Béla Tarr’s Sátántangó is a notorious endurance test for even the most seasoned cinephile. Scott Tobias at The AV Club called it “the Mount Everest of modern cinema,” and for good reason. This 1994 Hungarian art film is more than seven hours long and only consists of around 170 shots; the average shot length is about two-and-a-half minutes, with some shots in the film lasting up to 10 minutes.

On top of duration, there’s also the subject matter of Sátántangó that makes it a difficult watch: human folly, human cruelty, human greed, and human stupidity. In an interview with Senses of Cinema, Tarr said, “I just think about the quality of human life and when I say ‘s**t’ I think I’m very close to it.” This low view is everywhere in the film. There’s an infamous scene where a mentally handicapped girl tortures a cat simply to exercise her own limited power over another living thing. (Tarr assured people that a veterinarian was on set, the cat was fine, and that it became his pet afterwards. Regardless, the cat clearly wasn’t having a good time.)

And so when I heard Sátántangó was playing in New York City last weekend, I had to go see it.

Hungarian filmmaker Béla Tarr's smoking a cigarette

A little bit of background: Sátántangó is based on the novel of the same name by László Krasznahorkai, who’s collaborated with Tarr (seen above) on four other films. (An English translation of Sátántangó is coming out next week from the good people at New Directions.) It’s broken up into 12 non-linear parts that simulate the movement of a tango — six moves forward, six back. Tarr filmed the movie over the course of three or four years.

The screening was held at Lincoln Center at the Walter Reade Theater, and it was a pretty packed house. I was surprised, but maybe I shouldn’t have been. Where else but New York would people flock to ascend a misanthropic film mountain like this? There would be two breaks spaced about two-and-a-half hours apart: a 15-minute break first, then a one-hour dinner break.

Sitting in the very back the entire time, I only noticed a handful of walkouts. What’s surprising is that I never once felt like leaving. I felt like no matter what happened, I had to get to the end, even if just to say that I made it through. Perhaps more surprising, I actually enjoyed Sátántangó, and more than just for its novelty and audacity. In fact, it’s absurdly funny at times, though in a really angry way.

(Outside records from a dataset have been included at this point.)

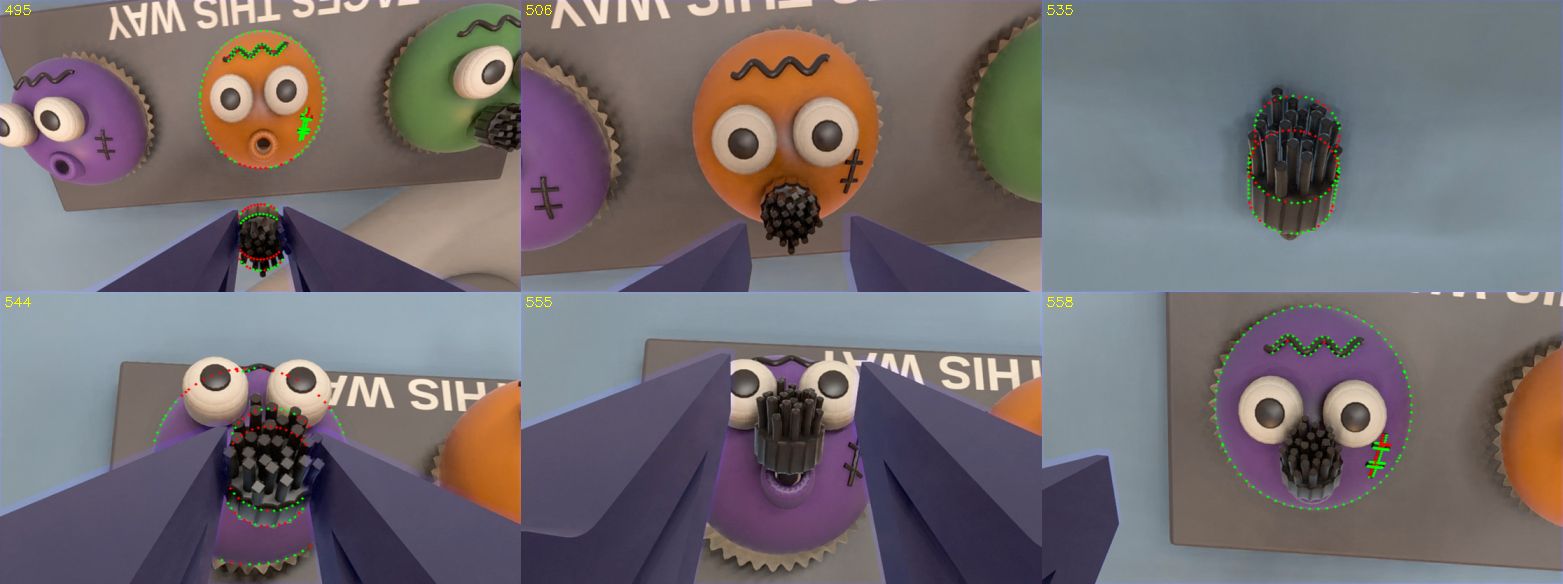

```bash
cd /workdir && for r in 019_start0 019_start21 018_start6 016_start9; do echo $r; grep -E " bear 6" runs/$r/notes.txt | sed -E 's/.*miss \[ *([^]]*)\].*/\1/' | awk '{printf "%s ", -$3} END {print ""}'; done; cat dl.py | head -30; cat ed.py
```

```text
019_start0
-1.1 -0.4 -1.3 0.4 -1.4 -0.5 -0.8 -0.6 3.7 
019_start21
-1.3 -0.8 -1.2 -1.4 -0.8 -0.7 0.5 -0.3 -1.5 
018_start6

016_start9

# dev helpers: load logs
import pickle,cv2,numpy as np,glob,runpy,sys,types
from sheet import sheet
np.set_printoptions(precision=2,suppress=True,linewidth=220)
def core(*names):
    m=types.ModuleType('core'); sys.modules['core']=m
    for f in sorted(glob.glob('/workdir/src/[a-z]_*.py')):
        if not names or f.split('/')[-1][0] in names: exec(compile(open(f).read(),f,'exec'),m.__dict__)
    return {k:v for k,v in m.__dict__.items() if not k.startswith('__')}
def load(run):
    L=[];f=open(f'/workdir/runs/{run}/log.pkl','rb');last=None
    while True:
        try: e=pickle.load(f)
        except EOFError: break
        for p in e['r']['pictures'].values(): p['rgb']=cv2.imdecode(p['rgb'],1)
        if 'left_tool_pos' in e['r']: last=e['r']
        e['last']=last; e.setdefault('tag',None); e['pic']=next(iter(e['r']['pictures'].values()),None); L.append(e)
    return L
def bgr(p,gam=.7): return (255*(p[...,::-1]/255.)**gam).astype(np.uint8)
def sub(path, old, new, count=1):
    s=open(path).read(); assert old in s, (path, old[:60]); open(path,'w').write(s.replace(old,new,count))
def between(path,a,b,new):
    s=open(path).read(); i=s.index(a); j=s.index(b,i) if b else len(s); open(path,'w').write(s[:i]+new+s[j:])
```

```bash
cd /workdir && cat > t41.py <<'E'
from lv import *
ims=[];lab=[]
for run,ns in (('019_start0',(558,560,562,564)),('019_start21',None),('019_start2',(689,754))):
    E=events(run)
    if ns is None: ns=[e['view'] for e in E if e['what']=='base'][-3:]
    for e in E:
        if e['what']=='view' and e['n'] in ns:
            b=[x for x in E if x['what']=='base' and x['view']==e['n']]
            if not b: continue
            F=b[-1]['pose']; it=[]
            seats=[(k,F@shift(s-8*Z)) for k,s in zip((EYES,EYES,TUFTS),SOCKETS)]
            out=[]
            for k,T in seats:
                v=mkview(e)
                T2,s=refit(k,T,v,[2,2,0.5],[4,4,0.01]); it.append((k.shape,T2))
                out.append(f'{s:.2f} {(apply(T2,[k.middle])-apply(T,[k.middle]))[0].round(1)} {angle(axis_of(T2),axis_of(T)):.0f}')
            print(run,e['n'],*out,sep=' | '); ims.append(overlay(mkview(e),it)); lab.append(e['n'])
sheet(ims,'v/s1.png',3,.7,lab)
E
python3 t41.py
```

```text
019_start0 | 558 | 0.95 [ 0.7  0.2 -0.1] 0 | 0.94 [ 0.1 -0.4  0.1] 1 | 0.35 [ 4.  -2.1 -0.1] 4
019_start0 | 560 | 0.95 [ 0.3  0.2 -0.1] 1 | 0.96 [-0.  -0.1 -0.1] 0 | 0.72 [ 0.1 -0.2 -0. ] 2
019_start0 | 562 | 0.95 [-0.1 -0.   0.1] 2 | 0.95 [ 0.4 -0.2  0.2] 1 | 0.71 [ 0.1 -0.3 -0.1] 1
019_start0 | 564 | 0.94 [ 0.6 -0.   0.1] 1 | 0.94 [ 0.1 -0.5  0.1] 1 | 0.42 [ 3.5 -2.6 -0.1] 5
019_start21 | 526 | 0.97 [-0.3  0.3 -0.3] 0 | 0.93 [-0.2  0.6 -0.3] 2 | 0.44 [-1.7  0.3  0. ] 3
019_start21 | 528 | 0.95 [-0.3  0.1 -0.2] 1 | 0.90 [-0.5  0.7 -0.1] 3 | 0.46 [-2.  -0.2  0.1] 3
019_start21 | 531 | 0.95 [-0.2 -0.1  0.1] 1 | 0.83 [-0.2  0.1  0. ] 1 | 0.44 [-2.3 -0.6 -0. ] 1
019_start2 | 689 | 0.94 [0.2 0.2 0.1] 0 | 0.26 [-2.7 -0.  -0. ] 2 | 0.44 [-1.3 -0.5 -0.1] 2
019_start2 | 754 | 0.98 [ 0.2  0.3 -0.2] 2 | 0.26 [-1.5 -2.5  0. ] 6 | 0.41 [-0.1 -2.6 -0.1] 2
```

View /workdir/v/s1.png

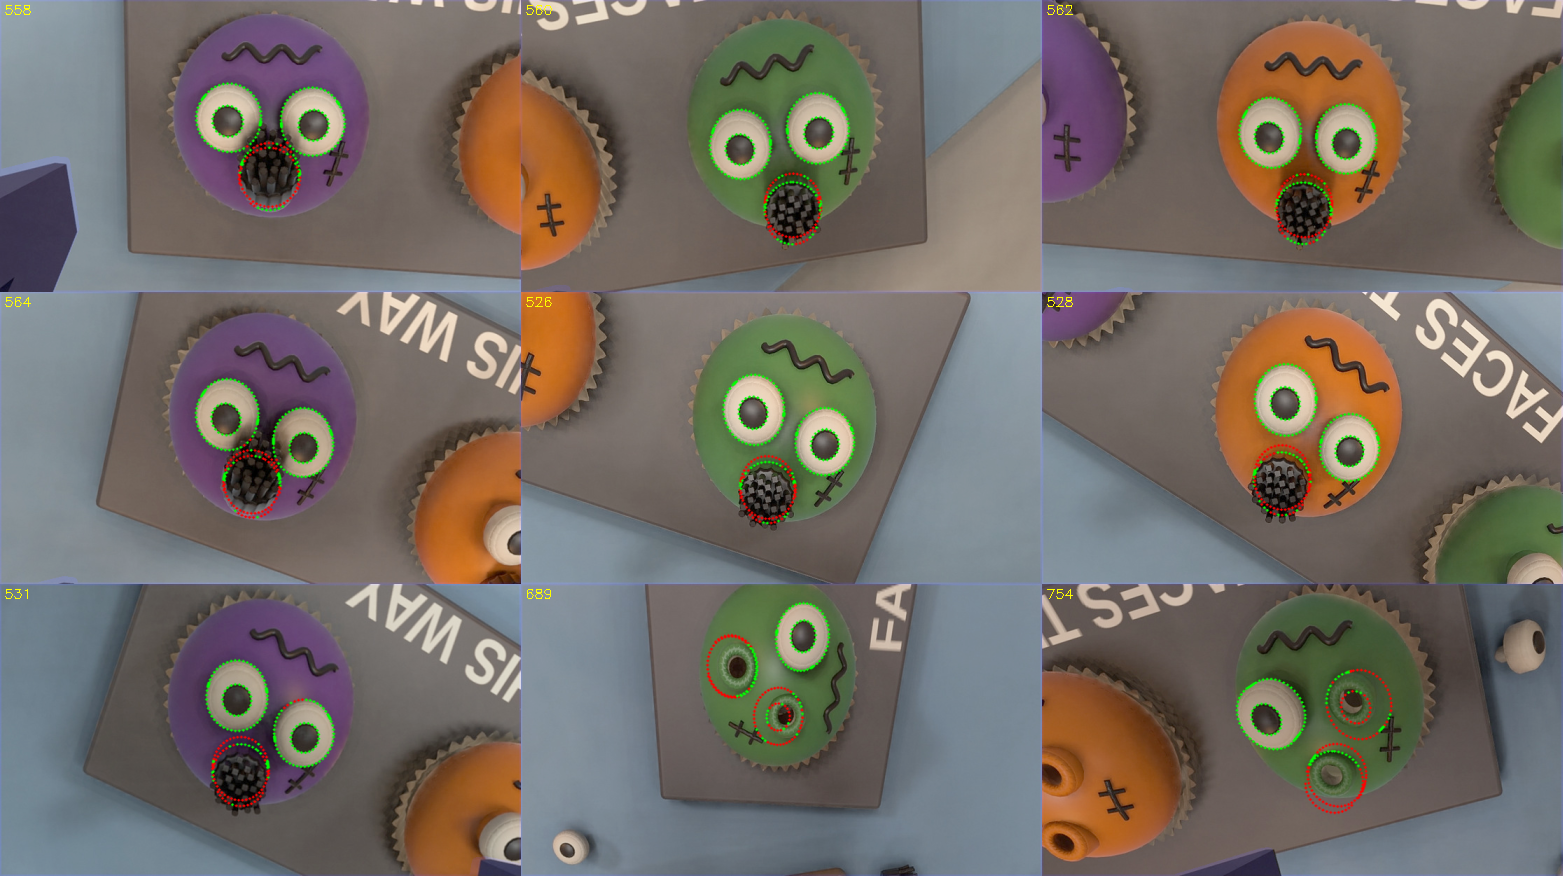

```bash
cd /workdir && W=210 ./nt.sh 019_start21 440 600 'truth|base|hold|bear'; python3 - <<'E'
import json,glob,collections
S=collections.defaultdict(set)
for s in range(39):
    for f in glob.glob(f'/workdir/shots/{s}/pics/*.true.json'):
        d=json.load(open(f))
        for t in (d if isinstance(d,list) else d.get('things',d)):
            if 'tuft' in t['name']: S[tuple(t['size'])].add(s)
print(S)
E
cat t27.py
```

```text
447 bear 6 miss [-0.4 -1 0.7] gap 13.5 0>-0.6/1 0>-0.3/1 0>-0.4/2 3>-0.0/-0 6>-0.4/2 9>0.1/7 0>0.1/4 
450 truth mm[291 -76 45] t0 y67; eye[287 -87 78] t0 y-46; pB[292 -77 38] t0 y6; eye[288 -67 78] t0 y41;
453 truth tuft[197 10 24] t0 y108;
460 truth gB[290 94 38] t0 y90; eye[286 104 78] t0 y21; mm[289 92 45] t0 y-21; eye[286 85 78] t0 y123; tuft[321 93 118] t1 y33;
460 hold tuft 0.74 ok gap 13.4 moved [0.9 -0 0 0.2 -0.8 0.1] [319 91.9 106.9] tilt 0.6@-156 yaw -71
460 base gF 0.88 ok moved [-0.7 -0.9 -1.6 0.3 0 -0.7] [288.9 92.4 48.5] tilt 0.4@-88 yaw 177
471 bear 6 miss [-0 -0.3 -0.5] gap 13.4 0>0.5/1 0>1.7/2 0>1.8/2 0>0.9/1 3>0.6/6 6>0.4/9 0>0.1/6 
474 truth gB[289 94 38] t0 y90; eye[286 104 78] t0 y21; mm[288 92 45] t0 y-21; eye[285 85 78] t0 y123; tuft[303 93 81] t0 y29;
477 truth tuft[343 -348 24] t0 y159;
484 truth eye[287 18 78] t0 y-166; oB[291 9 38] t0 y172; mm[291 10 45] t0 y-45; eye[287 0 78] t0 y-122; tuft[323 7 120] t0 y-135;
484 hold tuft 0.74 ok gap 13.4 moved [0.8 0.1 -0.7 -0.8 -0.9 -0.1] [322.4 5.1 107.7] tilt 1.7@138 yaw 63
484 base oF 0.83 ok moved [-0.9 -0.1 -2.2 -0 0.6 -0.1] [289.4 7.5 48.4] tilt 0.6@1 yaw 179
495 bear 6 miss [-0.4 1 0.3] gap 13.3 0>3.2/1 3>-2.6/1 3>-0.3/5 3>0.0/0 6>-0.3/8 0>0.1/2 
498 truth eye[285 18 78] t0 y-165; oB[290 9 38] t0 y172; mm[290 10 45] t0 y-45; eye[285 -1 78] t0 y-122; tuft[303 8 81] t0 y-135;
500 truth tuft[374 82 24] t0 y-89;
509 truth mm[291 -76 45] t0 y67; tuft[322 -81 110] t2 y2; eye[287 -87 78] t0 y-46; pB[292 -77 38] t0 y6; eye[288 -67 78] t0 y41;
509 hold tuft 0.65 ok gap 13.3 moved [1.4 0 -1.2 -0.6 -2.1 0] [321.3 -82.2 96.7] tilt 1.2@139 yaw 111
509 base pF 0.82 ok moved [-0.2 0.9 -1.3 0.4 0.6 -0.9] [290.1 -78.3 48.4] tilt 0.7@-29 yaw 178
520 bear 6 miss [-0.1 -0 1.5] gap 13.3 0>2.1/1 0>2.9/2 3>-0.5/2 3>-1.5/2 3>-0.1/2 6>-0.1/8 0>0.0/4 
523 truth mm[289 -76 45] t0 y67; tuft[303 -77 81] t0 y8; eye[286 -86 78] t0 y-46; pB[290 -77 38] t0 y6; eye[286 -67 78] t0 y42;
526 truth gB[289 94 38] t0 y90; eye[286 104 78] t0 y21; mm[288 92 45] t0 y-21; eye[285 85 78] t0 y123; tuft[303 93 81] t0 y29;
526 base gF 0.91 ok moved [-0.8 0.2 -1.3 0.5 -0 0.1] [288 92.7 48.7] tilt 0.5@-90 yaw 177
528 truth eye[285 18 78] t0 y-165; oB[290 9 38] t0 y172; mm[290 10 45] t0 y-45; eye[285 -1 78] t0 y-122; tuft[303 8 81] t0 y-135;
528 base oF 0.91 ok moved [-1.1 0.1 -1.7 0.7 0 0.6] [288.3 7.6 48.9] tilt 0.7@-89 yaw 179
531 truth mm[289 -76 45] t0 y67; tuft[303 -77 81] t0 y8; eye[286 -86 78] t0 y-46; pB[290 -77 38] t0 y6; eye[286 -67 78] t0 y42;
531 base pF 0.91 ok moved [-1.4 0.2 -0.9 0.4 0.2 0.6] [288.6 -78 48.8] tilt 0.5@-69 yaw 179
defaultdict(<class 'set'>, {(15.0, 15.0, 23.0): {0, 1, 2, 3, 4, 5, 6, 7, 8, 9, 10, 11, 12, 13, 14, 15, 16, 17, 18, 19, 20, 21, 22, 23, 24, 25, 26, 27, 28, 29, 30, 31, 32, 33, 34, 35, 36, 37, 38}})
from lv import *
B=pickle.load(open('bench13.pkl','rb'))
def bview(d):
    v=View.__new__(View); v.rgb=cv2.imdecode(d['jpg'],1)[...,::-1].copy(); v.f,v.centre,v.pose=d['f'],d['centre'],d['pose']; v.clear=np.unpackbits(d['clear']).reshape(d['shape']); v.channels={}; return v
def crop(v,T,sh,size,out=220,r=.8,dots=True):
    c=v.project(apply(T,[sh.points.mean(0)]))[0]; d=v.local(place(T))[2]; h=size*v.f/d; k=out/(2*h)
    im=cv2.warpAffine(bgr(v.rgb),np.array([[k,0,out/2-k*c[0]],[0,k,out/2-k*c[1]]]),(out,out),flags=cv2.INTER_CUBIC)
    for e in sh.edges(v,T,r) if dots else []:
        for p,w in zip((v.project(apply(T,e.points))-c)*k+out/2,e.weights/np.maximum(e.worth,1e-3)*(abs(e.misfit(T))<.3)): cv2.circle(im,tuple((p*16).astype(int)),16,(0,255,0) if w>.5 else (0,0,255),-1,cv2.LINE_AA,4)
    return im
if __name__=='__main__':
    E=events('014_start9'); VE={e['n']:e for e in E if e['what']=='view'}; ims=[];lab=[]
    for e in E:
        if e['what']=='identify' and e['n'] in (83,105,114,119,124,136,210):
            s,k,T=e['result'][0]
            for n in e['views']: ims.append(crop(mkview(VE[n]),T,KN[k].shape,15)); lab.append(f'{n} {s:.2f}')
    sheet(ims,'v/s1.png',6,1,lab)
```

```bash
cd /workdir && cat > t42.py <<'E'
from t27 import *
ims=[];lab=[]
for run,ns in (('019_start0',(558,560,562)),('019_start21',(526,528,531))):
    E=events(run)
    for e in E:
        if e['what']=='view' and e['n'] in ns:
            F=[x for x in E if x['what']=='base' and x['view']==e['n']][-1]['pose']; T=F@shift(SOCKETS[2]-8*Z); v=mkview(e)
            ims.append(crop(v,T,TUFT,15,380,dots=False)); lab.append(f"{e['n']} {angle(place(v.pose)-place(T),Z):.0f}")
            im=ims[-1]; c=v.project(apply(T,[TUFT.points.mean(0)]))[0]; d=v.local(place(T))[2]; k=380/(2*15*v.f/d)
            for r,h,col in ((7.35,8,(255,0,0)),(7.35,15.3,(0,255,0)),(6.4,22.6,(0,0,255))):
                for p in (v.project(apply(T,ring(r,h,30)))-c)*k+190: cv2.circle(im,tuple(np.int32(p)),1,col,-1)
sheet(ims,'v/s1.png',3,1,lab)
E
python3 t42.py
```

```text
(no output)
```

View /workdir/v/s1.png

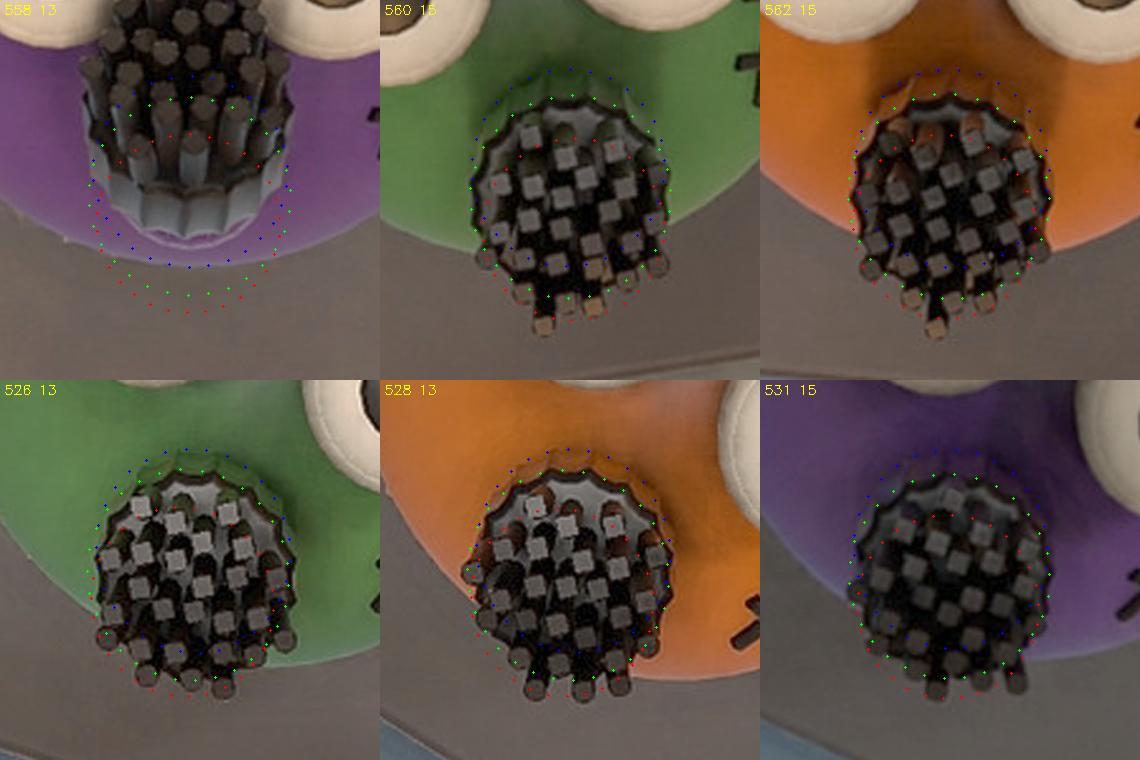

I have never seen anything quite like Sátántangó, and no one will ever be crazy enough to attempt a movie like it. If you get nauseous at the phrase “European art movie” or at the mention of Ingmar Bergman or Andrei Tarkovsky, then abandon hope all ye who enter here. Yet if you’re an art movie snob who’s patient, Sátántangó has so much to offer, but you have to surrender to it.

Cows in the opening scene of Sátántangó

This idea of surrender is key. I remember Eric Clapton saying that when he saw Stevie Ray Vaughan play in London, he felt that it was too loud for the first 10 minutes or so. Just six rows away from the stage, it was almost unbearable for him. Yet he finally surrendered to the music and got used to it.

That’s essentially what happened in the first two shots of Sátántangó. The audience stirred nervously, doing our final shuffles, coughs, and crinkles of paper as the silent credits flashed. We open on a large and decrepit building, possibly a former factory or warehouse, from which cows slowly emerge. They moo over the sound of lonely winds and a distant toll of bells. The cows plod through the mud at a leisurely pace, the camera glacially panning with them.

In the theater, a few nervous coughs, a slight yet quiet giggle that was mostly disbelief, and somewhere there was an exasperated exhale that emptied the lungs completely.

And then the camera tracks with the cows, slowly, deliberately, past the village. In the foreground, we glide by houses that have seen better days, exposed brick and peeling paint, mud-caked everything; and then in the spaces between the buildings, we see the cows again just loafing around, a bull occasionally trying to mount one of the reluctant heifers with little success. At the end of this almost eight-minute shot, after touring the outskirts of this village and understanding its plight in basic terms, the tracking ends and we see the cows again. They loaf, they linger, and then they depart around another building in the background, possibly leaving the village itself. The cows are just like the villagers we’re about to meet: hopelessly dumb animals.

After a bit of narration (perhaps taken from Krasznahorkai’s book), we have the second shot. It’s simply from inside a kitchen with the window as a central point of interest. Bells toll inexplicably even though the closest church’s bell tower collapsed years ago during the war, and its sound never carried far enough. For four minutes, we watch a man from behind look out the window with concern as the dawn gradually brightens the entire room.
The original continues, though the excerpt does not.